His cast also shines; there isn't a bad or ill-considered performance here (although at times Chris Rock gets a bit too Chris Rock). The real revelation, however, is Damon's turn as Loki. For the first time, Damon seems to get the joke of being Matt Damon, using his pinup-boy cuteness to disarm the audience and draw them into a complex character. A sure to-be classic scene has a really stressed-out Damon/Loki argue with Affleck/Bartleby that he needs to whack a few deserving human scumbags to work off some steam. As if dealing with a petulant child, Bartleby lets Loki have his way, and the two materialize in a corporate boardroom. Damon does a virtual ballet of loathing, his face and body language smoothly segueing from detached bemusement to righteous rage, as he reads each of the assembled CEOs their assorted sins. Finally—with one amusing exception—he blows them all away.

Smith chooses not to show us this mass slaughter. Instead, he focuses on Loki's grinning face as he fires. It's just one of an endless series of subtly canny directorial decisions. Smith distinguishes between violence we need to see in order to know what the hell's going on—angels getting their wings ripped apart, for example—and merely gratuitous bloodshed (people getting shot, which we've seen a million times). And so the movie never teeters into gore-for-gore's sake territory, and never loses our fundamental sympathy.

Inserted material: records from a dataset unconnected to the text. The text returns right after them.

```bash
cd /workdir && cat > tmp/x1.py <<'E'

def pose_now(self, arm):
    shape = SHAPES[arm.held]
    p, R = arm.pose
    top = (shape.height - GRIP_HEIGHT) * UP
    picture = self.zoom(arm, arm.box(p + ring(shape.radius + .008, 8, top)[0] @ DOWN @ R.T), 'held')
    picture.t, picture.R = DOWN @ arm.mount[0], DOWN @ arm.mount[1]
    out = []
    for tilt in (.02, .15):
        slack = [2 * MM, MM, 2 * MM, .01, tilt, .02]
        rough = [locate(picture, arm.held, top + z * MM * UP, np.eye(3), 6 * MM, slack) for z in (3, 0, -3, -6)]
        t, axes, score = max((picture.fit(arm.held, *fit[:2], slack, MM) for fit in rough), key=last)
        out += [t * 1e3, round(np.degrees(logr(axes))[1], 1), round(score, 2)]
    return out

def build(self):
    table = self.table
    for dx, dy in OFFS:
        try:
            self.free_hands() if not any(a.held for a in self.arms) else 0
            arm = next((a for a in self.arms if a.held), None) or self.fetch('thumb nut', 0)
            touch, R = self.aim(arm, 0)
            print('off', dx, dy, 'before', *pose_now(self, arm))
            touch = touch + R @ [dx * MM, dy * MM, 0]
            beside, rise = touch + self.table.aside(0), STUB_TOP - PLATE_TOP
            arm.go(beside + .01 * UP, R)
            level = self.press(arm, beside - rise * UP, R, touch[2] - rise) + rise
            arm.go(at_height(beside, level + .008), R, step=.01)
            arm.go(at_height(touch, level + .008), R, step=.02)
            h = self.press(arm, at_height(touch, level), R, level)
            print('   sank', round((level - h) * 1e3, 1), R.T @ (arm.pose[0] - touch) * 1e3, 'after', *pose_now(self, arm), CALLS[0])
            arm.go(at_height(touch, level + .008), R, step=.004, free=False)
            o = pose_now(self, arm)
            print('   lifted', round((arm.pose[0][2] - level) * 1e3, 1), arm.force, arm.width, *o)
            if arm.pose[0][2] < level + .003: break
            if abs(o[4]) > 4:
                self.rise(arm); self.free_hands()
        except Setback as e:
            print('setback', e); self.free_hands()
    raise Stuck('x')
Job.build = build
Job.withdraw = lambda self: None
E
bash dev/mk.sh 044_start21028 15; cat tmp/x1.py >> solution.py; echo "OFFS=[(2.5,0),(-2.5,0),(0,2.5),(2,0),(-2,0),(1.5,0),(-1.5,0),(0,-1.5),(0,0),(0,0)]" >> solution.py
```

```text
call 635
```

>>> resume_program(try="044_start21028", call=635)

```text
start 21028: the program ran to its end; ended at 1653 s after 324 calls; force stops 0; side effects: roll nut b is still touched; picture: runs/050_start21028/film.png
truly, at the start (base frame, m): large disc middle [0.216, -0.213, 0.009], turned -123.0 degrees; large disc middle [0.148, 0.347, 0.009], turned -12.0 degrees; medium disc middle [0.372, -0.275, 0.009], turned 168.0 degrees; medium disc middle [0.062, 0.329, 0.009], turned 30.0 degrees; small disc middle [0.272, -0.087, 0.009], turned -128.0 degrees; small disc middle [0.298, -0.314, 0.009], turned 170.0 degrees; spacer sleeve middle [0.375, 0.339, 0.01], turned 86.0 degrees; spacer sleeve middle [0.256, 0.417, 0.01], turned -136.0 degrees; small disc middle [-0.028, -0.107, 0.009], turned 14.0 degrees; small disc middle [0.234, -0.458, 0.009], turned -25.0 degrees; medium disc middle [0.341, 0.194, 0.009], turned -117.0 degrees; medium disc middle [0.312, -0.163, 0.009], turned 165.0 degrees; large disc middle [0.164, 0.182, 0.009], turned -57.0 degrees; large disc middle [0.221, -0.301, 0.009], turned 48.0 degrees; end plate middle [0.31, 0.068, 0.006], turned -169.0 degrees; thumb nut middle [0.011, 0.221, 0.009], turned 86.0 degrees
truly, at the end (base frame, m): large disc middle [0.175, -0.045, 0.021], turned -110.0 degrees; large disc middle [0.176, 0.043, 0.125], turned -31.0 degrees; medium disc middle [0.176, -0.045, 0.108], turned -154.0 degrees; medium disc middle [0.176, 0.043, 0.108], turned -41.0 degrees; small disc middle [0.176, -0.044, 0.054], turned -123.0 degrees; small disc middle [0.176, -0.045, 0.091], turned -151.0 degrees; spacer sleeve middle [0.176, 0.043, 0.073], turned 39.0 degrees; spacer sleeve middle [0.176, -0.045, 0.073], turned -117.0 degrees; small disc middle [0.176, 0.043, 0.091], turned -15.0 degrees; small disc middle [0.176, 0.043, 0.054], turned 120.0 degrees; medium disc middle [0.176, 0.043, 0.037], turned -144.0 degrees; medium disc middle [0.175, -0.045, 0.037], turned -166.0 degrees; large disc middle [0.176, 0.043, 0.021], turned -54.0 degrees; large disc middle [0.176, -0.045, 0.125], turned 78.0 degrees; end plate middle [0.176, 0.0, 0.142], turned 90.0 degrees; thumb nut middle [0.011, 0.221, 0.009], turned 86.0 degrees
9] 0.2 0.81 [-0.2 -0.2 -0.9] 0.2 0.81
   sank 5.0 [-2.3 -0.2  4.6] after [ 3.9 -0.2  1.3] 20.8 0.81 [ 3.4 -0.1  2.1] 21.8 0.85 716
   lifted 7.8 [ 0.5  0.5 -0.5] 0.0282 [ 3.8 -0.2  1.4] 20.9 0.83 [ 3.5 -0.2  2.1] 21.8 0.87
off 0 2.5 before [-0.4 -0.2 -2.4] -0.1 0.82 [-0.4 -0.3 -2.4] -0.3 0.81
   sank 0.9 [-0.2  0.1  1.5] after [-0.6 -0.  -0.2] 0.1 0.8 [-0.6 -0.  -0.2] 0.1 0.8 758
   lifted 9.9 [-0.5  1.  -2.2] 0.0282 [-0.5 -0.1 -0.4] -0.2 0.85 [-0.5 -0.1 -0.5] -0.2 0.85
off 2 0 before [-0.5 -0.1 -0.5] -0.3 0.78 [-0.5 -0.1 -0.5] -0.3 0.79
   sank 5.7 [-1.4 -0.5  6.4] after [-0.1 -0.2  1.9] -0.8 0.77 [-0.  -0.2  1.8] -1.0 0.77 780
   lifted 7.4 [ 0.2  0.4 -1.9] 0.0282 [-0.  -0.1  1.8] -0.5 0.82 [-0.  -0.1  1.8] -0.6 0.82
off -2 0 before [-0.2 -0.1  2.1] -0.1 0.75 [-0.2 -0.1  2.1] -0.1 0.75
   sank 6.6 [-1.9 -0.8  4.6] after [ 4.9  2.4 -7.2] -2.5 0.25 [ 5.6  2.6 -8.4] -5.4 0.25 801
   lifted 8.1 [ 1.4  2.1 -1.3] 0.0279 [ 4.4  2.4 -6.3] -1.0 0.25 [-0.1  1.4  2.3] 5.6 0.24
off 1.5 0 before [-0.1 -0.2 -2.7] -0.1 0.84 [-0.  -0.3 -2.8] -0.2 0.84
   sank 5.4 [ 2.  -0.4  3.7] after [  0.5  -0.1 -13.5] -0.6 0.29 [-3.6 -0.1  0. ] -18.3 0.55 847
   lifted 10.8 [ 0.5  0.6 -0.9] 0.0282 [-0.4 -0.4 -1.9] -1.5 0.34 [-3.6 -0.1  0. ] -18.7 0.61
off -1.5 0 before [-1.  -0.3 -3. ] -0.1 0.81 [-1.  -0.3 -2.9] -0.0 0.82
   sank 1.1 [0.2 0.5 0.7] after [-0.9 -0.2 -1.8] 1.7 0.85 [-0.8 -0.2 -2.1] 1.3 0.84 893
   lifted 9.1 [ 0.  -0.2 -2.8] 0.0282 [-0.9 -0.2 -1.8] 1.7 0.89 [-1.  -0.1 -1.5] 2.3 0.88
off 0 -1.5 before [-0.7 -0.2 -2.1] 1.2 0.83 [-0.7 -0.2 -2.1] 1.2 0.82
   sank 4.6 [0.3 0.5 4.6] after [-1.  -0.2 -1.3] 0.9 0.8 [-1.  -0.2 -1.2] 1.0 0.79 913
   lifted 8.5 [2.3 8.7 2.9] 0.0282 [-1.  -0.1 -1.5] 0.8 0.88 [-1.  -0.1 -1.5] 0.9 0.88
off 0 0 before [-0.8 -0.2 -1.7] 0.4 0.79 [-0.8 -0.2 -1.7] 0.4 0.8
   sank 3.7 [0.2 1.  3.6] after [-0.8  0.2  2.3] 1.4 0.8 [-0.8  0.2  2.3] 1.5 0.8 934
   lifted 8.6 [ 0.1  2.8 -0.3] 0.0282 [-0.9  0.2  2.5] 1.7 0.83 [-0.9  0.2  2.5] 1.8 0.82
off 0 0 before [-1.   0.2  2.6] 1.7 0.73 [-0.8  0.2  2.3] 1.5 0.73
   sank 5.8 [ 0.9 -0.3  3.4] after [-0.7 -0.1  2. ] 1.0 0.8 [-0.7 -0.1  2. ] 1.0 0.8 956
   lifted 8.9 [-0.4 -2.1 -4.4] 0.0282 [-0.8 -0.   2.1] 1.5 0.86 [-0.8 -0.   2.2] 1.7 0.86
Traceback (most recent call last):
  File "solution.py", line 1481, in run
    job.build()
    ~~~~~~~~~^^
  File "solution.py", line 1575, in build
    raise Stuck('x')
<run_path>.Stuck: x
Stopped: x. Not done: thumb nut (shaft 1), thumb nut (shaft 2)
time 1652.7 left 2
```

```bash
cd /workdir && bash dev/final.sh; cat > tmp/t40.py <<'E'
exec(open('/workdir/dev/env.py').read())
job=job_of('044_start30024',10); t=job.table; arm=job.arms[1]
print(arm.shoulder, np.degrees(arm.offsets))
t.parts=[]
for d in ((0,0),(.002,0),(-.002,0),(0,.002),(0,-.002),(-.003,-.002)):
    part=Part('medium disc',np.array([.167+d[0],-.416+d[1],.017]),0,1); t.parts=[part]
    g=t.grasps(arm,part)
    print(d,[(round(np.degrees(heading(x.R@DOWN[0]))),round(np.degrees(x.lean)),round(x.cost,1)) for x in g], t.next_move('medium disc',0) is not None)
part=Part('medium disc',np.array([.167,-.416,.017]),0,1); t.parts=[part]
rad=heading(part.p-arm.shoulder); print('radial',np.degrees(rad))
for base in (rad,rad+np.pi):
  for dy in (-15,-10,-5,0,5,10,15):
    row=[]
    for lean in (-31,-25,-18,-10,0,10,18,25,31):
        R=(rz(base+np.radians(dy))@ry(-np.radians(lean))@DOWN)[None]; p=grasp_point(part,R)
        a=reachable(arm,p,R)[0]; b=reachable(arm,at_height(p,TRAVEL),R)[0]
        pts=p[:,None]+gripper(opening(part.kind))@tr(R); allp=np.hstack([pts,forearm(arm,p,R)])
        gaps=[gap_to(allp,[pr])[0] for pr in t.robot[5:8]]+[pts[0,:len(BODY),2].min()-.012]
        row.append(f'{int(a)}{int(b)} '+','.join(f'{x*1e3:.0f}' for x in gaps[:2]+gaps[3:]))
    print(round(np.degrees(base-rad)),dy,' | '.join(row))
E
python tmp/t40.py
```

Just as smart is the refreshing way Dogma runs counter to the predictable ways in which spirituality is presented in American movies. Filmmakers offer either glibly atheist dismissiveness or cough up a conglomeration of pastel New Age pleasantries, such as those trotted out by the likes of What Dreams May Come. Making cheap Jesus jokes or waxing nihilistic about the Meaninglessness of It All is no longer "edgy," shocking, or—more importantly—even funny. Smith, who lists multiple "spiritual advisers" in the film's credits, embraces the irony of a heartfelt presentation of personal spirituality as a last vestige of transgression, and milks it for all its worth. That he's managed to make a film this abrasive to traditional forms of belief while celebrating their essence, and in the process entertaining the hell out of us, is no small miracle.